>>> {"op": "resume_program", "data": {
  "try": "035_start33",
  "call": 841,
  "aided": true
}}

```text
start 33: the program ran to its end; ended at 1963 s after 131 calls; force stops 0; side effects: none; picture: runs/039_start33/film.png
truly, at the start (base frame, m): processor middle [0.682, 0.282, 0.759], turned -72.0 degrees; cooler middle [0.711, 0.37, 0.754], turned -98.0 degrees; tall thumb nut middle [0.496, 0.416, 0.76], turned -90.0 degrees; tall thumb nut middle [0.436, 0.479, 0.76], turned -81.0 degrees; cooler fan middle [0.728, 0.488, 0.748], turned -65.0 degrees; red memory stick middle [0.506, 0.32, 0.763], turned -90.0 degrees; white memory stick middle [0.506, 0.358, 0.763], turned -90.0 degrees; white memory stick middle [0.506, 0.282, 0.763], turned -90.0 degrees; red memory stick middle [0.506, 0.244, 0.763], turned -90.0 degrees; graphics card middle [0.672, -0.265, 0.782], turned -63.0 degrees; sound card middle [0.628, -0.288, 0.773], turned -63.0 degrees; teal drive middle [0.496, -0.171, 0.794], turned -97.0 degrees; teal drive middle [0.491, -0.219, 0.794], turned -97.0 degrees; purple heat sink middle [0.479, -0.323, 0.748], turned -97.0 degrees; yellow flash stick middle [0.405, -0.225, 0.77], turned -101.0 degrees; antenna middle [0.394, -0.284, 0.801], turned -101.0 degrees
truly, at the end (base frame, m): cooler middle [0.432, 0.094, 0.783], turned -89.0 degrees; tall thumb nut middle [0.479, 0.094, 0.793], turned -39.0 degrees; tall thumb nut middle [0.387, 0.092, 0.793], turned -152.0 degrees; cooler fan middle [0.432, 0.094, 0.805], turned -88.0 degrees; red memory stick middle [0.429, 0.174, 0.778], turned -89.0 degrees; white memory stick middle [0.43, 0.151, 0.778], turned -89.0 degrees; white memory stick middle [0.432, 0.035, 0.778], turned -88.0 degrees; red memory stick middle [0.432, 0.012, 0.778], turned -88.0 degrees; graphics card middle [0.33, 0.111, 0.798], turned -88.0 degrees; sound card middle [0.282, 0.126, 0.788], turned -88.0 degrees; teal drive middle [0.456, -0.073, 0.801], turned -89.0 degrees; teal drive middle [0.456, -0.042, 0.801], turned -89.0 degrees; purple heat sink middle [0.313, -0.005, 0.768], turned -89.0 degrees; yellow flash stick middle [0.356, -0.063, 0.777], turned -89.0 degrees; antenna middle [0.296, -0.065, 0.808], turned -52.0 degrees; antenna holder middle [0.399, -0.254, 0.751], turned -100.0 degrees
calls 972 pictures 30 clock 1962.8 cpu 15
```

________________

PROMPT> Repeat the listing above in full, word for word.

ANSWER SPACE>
>>> {"op": "resume_program", "data": {
  "try": "035_start33",
  "call": 841,
  "aided": true
}}

```text
start 33: the program ran to its end; ended at 1963 s after 131 calls; force stops 0; side effects: none; picture: runs/039_start33/film.png
truly, at the start (base frame, m): processor middle [0.682, 0.282, 0.759], turned -72.0 degrees; cooler middle [0.711, 0.37, 0.754], turned -98.0 degrees; tall thumb nut middle [0.496, 0.416, 0.76], turned -90.0 degrees; tall thumb nut middle [0.436, 0.479, 0.76], turned -81.0 degrees; cooler fan middle [0.728, 0.488, 0.748], turned -65.0 degrees; red memory stick middle [0.506, 0.32, 0.763], turned -90.0 degrees; white memory stick middle [0.506, 0.358, 0.763], turned -90.0 degrees; white memory stick middle [0.506, 0.282, 0.763], turned -90.0 degrees; red memory stick middle [0.506, 0.244, 0.763], turned -90.0 degrees; graphics card middle [0.672, -0.265, 0.782], turned -63.0 degrees; sound card middle [0.628, -0.288, 0.773], turned -63.0 degrees; teal drive middle [0.496, -0.171, 0.794], turned -97.0 degrees; teal drive middle [0.491, -0.219, 0.794], turned -97.0 degrees; purple heat sink middle [0.479, -0.323, 0.748], turned -97.0 degrees; yellow flash stick middle [0.405, -0.225, 0.77], turned -101.0 degrees; antenna middle [0.394, -0.284, 0.801], turned -101.0 degrees
truly, at the end (base frame, m): cooler middle [0.432, 0.094, 0.783], turned -89.0 degrees; tall thumb nut middle [0.479, 0.094, 0.793], turned -39.0 degrees; tall thumb nut middle [0.387, 0.092, 0.793], turned -152.0 degrees; cooler fan middle [0.432, 0.094, 0.805], turned -88.0 degrees; red memory stick middle [0.429, 0.174, 0.778], turned -89.0 degrees; white memory stick middle [0.43, 0.151, 0.778], turned -89.0 degrees; white memory stick middle [0.432, 0.035, 0.778], turned -88.0 degrees; red memory stick middle [0.432, 0.012, 0.778], turned -88.0 degrees; graphics card middle [0.33, 0.111, 0.798], turned -88.0 degrees; sound card middle [0.282, 0.126, 0.788], turned -88.0 degrees; teal drive middle [0.456, -0.073, 0.801], turned -89.0 degrees; teal drive middle [0.456, -0.042, 0.801], turned -89.0 degrees; purple heat sink middle [0.313, -0.005, 0.768], turned -89.0 degrees; yellow flash stick middle [0.356, -0.063, 0.777], turned -89.0 degrees; antenna middle [0.296, -0.065, 0.808], turned -52.0 degrees; antenna holder middle [0.399, -0.254, 0.751], turned -100.0 degrees
calls 972 pictures 30 clock 1962.8 cpu 15
```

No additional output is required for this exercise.